The NFL’s high-profile regular-season finale, a blockbuster matchup between the Vikings and Lions, has many characteristics of a playoff game and is being treated that way by NBC Sports.
The contest, the league’s “Game 272” for the 2024 regular season, will be featured in prime time on Sunday Night Football, and NBC Sports will bring its entire Football Night in America studio crew to Detroit’s Ford Field to help cover the event on-site.
This will mark the first time FNIA will be on-site with its full team for the regular-season finale, and the only non-playoff game it’s done that—outside of season openers and Tom Brady’s 2021 return to New England while playing for the Buccaneers.
The Vikings-Lions game, matching up two 14–2 teams, will decide the NFC North division title, and more importantly, the No. 1 seed in the conference playoffs that brings a first-round bye and home-field advantage. The clash could also be a preview of the NFC championship game. It’s additionally making league history with the most combined wins (28) of any regular-season game, beating two prior instances involving teams with 25 total wins.
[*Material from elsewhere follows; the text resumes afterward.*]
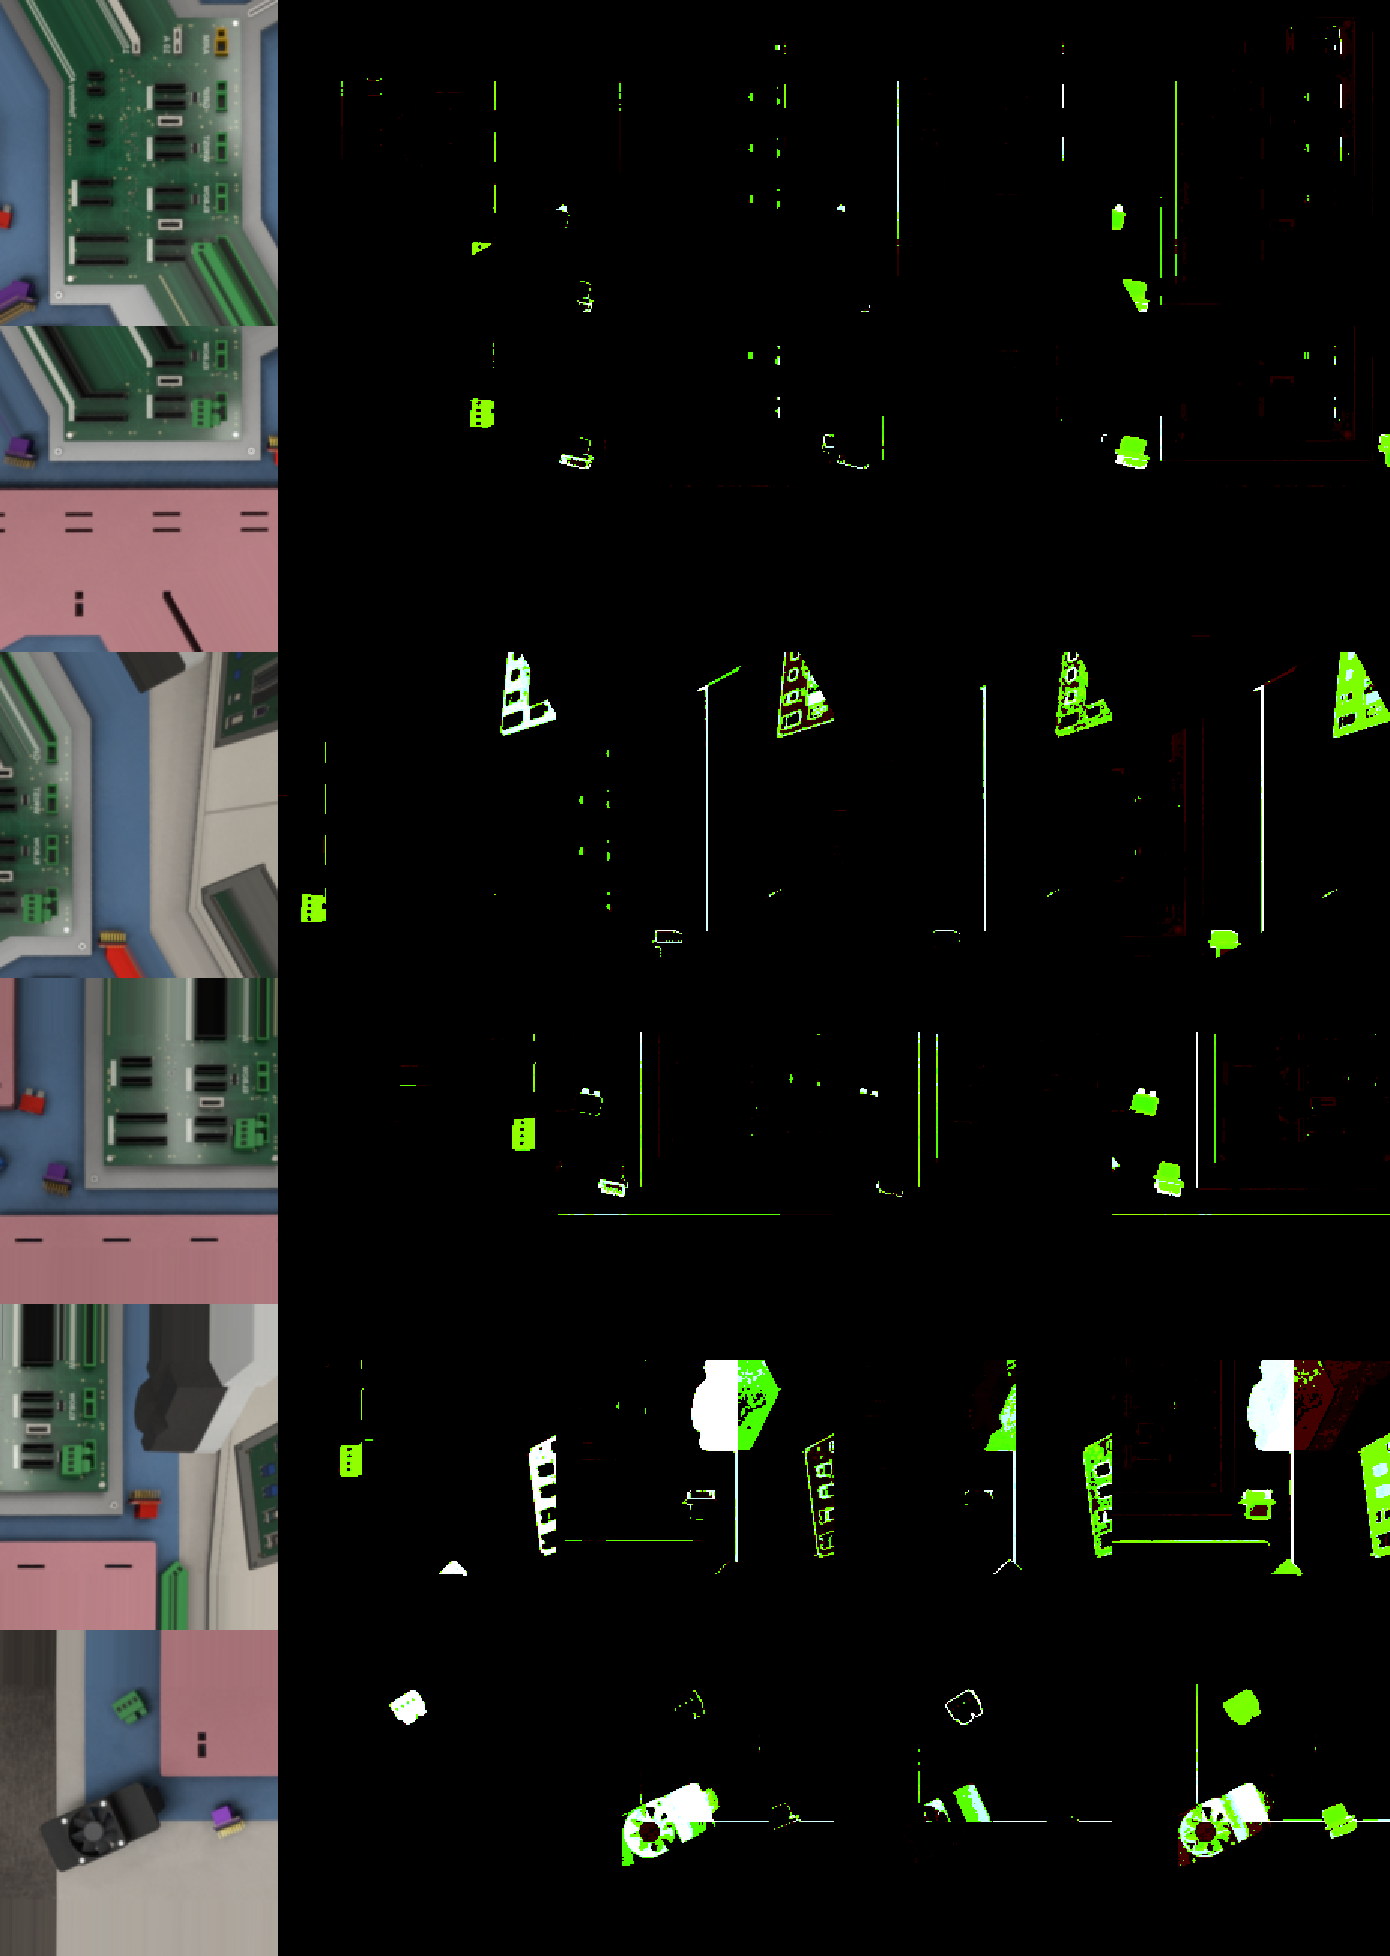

The winner of the game, meanwhile, will be just the NFL’s ninth team to finish a regular season with at least 15 wins, while the loser will set another league record for the winningest wild-card team ever.
Earlier this week, Lions coach Dan Campbell called the upcoming game with the Vikings and its primetime placement “fairytale stuff.” The loser of the game will gain the NFC’s No. 5 seed in the playoffs and will have a more uphill fight to reach the Super Bowl, but it is by no means eliminated from contention.
“It’s been there for a while, so certainly this is something we want to do and we’ve had in our minds,” Campbell said Wednesday of the Lions’ Super Bowl aspirations. “[The] division [title] and one-seed and all that, it’s right here in our hands.”
The network’s move to put more personnel and resources into a big regular-season game recalls CBS Sports’ shift to bring its The NFL Today crew to Buffalo for the Chiefs’ Nov. 17 game at the Bills, still Kansas City’s only loss of the season. CBS Sports was rewarded with a massive average viewership of 31.1 million, the NFL’s largest draw of the season until subsequent Thanksgiving Day games.